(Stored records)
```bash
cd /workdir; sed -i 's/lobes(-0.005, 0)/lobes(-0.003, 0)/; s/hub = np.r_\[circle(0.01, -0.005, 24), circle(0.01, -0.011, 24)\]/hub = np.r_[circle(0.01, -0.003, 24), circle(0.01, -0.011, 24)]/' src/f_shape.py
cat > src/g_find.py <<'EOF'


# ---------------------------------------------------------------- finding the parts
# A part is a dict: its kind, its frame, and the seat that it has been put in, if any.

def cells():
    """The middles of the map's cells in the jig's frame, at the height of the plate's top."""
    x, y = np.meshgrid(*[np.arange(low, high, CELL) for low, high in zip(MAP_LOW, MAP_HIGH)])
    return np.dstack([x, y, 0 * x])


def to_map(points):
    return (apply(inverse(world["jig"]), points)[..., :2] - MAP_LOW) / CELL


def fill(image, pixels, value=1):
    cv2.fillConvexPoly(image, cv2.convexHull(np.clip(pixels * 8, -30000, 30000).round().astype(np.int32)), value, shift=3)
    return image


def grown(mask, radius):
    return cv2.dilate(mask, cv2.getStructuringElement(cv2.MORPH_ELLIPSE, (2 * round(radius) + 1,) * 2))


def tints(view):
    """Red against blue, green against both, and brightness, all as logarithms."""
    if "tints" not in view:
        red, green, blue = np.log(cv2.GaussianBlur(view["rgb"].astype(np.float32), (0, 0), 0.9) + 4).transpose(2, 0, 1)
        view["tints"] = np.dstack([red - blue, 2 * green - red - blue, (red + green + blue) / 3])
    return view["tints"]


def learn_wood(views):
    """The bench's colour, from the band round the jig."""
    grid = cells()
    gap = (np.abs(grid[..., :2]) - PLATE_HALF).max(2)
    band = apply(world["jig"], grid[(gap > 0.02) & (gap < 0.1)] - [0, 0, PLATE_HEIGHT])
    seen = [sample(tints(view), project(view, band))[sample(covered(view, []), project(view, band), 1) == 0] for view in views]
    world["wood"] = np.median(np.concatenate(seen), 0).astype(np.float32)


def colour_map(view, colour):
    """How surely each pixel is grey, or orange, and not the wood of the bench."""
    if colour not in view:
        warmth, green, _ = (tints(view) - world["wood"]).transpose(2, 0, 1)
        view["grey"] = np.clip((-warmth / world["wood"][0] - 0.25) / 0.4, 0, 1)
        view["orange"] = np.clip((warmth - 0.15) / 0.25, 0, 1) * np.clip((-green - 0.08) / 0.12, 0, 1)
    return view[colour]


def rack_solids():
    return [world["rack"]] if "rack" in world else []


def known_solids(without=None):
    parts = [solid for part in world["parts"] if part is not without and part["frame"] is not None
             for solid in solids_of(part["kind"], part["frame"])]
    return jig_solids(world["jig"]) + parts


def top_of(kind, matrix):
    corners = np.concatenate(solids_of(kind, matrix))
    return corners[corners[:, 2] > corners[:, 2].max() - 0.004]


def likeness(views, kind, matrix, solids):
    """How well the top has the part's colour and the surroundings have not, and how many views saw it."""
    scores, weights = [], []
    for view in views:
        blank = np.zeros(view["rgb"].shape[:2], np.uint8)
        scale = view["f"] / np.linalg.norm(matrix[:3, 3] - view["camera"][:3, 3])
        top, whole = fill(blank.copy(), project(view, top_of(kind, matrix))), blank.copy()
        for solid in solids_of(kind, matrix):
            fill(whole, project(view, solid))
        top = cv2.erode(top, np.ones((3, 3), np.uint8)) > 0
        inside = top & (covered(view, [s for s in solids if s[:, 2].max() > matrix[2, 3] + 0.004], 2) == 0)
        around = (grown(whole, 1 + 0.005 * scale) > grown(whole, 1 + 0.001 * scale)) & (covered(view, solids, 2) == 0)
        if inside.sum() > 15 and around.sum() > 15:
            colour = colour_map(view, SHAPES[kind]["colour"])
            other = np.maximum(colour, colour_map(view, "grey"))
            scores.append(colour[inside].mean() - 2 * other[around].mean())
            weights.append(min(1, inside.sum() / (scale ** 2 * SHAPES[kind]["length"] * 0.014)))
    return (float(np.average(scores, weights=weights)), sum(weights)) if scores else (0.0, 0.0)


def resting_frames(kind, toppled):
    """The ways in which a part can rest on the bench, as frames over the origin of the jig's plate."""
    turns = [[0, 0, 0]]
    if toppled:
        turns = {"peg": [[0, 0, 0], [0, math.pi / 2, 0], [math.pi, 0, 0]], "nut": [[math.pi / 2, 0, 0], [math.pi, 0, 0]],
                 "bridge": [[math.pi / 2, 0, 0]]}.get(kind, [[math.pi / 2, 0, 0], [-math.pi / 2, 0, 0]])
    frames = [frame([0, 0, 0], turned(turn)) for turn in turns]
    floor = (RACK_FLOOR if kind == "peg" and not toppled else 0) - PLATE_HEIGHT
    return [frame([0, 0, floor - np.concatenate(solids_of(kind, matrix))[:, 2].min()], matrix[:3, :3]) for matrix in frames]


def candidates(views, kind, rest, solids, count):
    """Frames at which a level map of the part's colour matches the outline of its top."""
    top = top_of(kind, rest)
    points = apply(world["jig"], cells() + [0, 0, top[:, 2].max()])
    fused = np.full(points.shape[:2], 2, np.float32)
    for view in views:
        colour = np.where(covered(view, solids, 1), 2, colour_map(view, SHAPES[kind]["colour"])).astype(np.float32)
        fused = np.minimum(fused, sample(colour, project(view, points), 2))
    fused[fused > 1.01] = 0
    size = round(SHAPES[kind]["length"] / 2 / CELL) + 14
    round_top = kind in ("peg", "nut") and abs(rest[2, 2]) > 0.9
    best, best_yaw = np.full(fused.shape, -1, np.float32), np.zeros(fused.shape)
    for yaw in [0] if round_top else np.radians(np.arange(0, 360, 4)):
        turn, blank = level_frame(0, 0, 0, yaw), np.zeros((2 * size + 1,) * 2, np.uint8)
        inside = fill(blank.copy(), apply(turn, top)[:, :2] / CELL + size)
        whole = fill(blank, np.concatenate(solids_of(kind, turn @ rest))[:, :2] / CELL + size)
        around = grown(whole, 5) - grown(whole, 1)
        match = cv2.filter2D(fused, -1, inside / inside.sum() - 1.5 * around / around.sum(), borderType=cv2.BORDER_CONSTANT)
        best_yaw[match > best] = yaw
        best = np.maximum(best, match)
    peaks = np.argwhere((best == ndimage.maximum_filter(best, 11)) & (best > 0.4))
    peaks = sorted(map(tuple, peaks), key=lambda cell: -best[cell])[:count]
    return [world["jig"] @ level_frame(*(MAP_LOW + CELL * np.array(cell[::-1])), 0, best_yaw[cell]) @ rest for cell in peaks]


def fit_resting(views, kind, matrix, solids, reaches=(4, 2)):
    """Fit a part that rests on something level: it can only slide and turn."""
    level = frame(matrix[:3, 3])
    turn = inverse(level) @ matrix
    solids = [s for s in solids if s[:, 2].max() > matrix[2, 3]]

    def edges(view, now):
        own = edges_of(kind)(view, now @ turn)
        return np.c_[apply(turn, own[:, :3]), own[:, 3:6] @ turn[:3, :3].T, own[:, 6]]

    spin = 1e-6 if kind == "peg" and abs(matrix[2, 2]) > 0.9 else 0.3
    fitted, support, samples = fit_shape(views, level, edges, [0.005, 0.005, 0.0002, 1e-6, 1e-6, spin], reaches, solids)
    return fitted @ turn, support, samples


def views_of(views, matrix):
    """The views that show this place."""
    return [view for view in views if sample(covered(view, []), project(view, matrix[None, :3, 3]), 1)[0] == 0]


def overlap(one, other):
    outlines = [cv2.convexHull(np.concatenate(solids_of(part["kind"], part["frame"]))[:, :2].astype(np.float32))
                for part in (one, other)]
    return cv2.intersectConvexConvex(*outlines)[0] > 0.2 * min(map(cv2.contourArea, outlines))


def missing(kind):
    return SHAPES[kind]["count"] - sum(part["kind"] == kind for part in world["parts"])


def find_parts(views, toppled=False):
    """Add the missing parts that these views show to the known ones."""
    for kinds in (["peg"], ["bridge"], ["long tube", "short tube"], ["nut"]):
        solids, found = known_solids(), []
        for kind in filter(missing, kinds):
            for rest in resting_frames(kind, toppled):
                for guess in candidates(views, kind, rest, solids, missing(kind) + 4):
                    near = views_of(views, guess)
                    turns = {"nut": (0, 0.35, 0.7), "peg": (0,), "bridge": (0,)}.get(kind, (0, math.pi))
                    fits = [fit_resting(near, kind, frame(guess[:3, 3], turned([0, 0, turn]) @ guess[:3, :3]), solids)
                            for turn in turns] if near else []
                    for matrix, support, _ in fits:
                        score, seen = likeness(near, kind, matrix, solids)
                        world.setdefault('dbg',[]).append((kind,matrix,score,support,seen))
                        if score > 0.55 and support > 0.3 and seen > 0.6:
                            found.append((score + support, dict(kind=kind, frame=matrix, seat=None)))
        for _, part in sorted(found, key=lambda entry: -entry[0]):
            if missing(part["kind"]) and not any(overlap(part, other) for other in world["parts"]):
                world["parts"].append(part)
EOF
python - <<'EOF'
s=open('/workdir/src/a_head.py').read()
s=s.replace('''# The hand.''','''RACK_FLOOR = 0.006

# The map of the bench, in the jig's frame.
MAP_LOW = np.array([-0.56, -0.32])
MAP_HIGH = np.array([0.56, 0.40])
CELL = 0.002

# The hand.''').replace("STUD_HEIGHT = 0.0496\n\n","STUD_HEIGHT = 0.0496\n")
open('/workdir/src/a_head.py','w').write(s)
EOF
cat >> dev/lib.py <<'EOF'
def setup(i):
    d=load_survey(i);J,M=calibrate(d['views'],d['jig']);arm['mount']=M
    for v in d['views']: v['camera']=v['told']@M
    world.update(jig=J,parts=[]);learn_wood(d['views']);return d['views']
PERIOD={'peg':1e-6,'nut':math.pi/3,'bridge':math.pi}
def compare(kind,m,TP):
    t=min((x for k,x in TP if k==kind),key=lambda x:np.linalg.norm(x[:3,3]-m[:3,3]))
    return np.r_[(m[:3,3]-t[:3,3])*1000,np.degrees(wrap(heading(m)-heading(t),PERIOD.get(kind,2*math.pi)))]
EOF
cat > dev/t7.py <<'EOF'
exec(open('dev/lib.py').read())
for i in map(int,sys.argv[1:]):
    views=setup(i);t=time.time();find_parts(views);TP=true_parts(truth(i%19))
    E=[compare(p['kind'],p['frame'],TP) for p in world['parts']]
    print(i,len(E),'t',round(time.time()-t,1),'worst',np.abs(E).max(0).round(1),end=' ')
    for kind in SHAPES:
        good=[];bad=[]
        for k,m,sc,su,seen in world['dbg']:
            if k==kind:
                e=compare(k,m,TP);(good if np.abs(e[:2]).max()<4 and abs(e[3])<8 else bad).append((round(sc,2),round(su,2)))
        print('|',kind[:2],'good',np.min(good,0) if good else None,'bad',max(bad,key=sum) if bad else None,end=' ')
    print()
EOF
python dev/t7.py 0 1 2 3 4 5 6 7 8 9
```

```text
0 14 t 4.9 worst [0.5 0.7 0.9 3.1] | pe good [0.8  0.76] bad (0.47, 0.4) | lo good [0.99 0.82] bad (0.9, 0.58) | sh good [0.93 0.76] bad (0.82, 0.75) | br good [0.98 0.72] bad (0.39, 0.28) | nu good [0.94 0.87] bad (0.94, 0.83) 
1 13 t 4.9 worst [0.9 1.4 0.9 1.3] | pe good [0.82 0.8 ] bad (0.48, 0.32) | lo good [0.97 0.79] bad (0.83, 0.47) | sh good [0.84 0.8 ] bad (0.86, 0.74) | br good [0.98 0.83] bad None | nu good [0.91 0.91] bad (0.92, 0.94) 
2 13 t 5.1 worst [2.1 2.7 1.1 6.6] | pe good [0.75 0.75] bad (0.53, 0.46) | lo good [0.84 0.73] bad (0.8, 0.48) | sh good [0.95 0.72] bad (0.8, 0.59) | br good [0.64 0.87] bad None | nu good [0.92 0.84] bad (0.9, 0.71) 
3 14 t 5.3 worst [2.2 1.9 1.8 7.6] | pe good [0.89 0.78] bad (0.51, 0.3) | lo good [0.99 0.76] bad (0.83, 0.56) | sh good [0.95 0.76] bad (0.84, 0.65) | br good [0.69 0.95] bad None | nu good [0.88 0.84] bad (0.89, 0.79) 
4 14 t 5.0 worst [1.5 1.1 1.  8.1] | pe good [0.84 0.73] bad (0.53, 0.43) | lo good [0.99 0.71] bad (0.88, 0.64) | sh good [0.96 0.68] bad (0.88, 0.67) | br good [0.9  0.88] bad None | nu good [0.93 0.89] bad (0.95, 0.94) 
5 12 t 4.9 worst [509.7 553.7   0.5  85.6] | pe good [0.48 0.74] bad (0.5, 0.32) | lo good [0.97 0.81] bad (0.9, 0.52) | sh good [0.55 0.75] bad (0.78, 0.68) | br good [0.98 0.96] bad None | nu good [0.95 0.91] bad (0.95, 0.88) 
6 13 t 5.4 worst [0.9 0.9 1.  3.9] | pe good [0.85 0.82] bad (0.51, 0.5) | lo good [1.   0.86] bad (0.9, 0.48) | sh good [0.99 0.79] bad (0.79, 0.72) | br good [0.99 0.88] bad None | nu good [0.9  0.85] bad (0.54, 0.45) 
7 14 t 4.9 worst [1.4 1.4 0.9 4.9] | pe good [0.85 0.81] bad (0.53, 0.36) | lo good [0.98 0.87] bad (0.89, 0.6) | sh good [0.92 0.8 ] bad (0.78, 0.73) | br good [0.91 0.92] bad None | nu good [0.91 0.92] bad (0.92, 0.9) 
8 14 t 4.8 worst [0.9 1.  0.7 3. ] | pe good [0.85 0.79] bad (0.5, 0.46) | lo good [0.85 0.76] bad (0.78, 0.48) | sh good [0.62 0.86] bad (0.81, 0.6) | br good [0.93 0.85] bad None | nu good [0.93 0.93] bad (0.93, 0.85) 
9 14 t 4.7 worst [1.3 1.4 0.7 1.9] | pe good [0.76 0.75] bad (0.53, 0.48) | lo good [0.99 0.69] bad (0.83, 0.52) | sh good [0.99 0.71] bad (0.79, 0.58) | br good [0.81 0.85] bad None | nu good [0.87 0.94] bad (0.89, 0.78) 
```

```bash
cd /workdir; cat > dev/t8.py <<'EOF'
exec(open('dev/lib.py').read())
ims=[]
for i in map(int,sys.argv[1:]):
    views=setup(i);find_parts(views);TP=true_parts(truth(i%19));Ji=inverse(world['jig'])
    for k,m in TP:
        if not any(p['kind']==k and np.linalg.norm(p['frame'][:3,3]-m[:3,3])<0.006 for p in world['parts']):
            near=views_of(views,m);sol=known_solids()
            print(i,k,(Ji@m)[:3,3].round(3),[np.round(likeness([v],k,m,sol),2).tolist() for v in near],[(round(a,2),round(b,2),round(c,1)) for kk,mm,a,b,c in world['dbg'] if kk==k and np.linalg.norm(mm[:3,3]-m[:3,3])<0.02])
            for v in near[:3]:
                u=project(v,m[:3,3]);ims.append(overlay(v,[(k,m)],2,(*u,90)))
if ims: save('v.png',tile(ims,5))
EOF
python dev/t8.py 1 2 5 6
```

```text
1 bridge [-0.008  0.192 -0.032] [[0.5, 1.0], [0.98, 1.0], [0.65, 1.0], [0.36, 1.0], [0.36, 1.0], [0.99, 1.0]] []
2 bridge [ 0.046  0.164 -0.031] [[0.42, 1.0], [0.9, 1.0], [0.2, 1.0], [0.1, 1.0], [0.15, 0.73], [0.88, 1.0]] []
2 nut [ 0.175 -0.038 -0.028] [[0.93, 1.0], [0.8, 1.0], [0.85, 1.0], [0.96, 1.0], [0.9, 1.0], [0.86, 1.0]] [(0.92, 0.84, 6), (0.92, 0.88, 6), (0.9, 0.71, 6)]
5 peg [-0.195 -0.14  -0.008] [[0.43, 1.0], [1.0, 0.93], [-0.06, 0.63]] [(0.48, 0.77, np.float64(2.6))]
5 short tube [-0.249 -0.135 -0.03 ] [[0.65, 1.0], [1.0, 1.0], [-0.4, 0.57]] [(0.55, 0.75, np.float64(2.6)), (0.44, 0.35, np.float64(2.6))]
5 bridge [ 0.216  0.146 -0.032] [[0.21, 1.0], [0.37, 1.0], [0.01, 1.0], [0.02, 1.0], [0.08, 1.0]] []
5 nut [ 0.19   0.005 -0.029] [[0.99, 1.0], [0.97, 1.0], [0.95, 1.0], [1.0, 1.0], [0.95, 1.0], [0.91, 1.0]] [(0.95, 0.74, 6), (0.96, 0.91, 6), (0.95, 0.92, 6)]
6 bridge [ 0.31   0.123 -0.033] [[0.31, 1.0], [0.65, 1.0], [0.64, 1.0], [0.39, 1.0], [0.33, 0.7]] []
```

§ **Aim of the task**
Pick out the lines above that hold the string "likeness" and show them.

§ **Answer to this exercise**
def likeness(views, kind, matrix, solids):
                        score, seen = likeness(near, kind, matrix, solids)
            print(i,k,(Ji@m)[:3,3].round(3),[np.round(likeness([v],k,m,sol),2).tolist() for v in near],[(round(a,2),round(b,2),round(c,1)) for kk,mm,a,b,c in world['dbg'] if kk==k and np.linalg.norm(mm[:3,3]-m[:3,3])<0.02])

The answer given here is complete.